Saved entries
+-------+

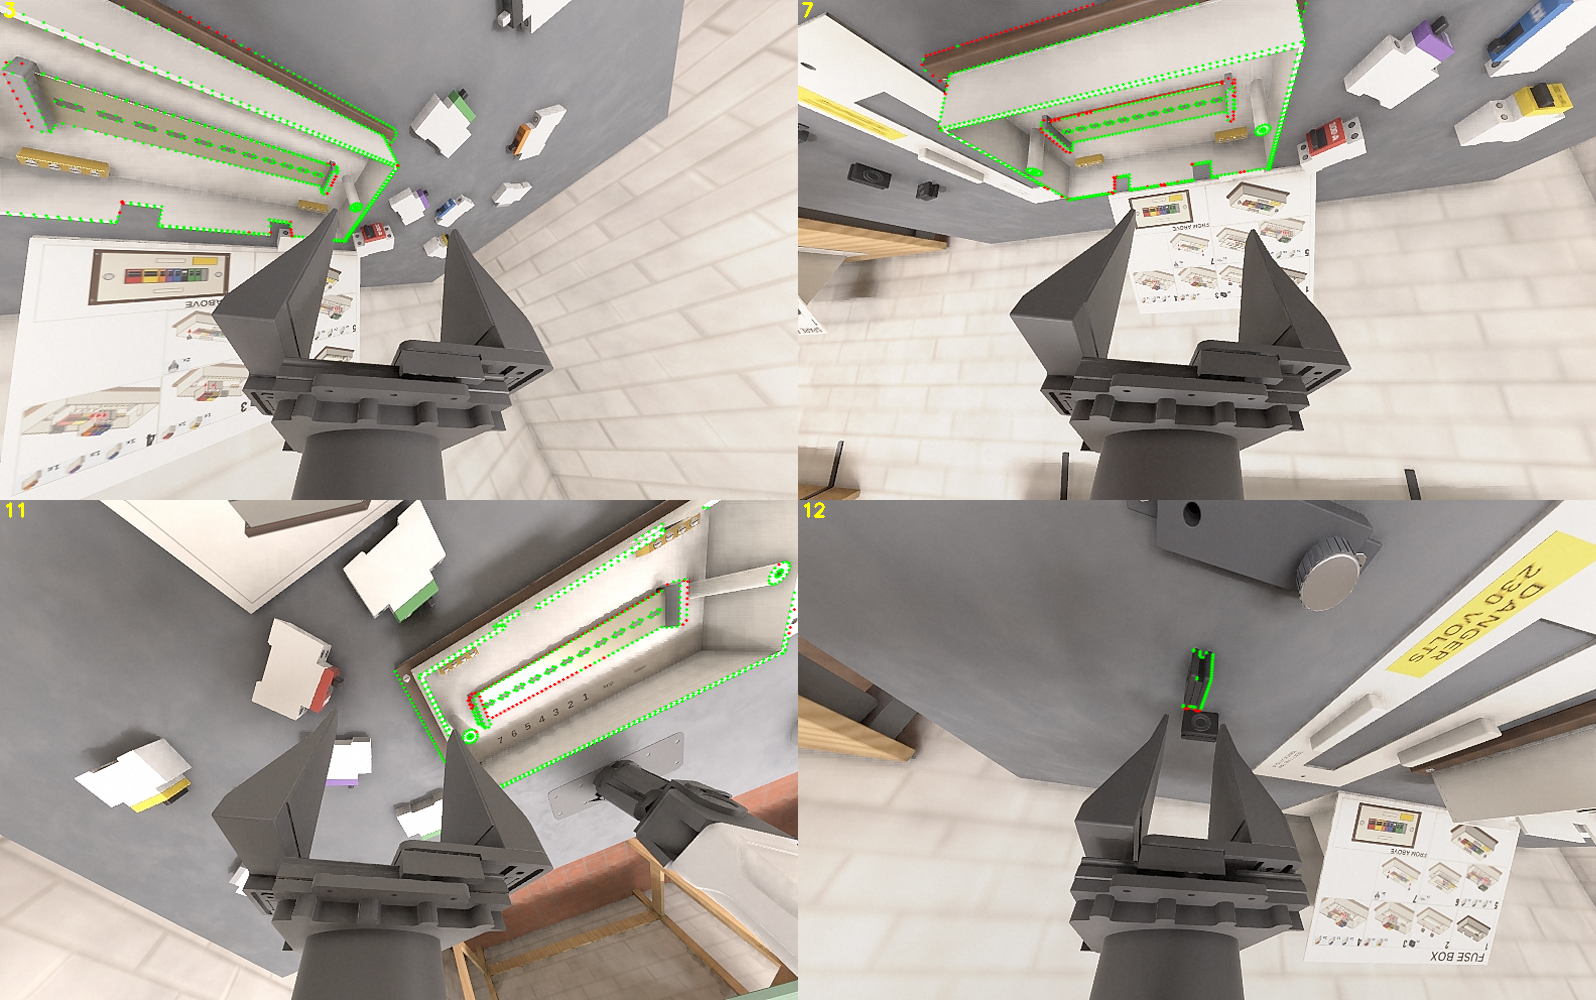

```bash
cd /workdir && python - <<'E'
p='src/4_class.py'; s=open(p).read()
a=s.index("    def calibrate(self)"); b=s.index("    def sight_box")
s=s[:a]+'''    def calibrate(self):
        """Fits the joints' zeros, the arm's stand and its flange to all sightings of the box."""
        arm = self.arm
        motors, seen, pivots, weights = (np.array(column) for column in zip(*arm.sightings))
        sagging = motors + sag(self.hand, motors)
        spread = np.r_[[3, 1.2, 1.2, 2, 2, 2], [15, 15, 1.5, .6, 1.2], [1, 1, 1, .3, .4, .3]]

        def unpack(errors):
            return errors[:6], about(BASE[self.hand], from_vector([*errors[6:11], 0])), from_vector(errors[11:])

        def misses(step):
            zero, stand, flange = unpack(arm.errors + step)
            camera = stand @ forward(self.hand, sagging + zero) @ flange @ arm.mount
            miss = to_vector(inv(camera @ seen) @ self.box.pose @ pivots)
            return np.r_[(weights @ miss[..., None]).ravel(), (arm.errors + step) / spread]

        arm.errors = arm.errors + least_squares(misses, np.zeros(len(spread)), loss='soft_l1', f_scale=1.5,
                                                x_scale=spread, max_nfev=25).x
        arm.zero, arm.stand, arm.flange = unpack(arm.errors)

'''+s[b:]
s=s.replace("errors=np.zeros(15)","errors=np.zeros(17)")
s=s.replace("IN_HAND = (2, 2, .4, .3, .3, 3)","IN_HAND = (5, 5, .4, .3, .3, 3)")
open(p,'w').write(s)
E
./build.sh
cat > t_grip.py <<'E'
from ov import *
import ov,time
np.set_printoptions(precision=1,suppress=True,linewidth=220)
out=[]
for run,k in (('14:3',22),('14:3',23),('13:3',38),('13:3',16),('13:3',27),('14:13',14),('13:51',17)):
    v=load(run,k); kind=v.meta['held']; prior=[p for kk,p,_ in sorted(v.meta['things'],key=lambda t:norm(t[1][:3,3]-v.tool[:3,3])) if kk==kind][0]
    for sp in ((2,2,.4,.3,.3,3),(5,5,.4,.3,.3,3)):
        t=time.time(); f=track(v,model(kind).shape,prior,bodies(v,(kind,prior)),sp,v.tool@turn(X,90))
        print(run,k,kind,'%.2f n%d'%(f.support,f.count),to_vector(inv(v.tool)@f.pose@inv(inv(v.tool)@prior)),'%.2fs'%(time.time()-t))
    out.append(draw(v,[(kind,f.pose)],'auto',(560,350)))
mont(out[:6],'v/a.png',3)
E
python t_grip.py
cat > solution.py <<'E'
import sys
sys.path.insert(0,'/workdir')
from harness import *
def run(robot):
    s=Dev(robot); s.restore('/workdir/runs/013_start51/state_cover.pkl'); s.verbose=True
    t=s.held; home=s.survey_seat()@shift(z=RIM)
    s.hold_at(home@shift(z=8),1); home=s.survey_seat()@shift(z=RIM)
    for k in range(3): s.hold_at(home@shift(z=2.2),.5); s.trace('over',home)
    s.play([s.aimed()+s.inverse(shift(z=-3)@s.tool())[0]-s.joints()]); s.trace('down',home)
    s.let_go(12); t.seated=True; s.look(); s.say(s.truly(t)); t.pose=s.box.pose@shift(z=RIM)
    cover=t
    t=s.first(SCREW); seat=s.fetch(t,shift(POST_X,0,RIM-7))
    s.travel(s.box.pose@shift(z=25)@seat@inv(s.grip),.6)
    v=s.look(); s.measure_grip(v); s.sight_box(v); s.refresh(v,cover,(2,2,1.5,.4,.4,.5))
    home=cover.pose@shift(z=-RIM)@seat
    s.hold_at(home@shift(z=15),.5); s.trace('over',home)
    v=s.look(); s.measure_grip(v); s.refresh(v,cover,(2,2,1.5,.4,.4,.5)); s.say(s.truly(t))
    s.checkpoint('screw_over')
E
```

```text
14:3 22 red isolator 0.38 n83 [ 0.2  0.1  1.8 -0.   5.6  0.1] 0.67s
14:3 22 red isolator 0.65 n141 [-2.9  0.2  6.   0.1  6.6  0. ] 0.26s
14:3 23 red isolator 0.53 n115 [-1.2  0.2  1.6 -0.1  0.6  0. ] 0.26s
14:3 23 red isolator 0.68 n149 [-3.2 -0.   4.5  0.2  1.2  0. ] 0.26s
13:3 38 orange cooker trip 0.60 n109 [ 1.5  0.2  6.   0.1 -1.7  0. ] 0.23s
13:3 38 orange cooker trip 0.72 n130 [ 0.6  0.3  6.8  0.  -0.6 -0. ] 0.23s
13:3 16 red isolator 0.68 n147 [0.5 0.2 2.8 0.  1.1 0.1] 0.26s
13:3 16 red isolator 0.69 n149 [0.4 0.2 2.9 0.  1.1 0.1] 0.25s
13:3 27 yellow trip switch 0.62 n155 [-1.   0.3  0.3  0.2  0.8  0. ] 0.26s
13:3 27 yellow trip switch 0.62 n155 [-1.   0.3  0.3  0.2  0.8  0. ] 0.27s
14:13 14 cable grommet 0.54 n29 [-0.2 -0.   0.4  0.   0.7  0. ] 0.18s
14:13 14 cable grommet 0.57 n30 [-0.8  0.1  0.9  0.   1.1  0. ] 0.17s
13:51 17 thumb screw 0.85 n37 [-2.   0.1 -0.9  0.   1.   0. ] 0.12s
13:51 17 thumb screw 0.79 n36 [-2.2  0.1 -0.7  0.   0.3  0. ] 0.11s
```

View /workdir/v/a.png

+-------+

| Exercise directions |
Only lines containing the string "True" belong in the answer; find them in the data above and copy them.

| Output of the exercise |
np.set_printoptions(precision=1,suppress=True,linewidth=220)
    s=Dev(robot); s.restore('/workdir/runs/013_start51/state_cover.pkl'); s.verbose=True
    s.let_go(12); t.seated=True; s.look(); s.say(s.truly(t)); t.pose=s.box.pose@shift(z=RIM)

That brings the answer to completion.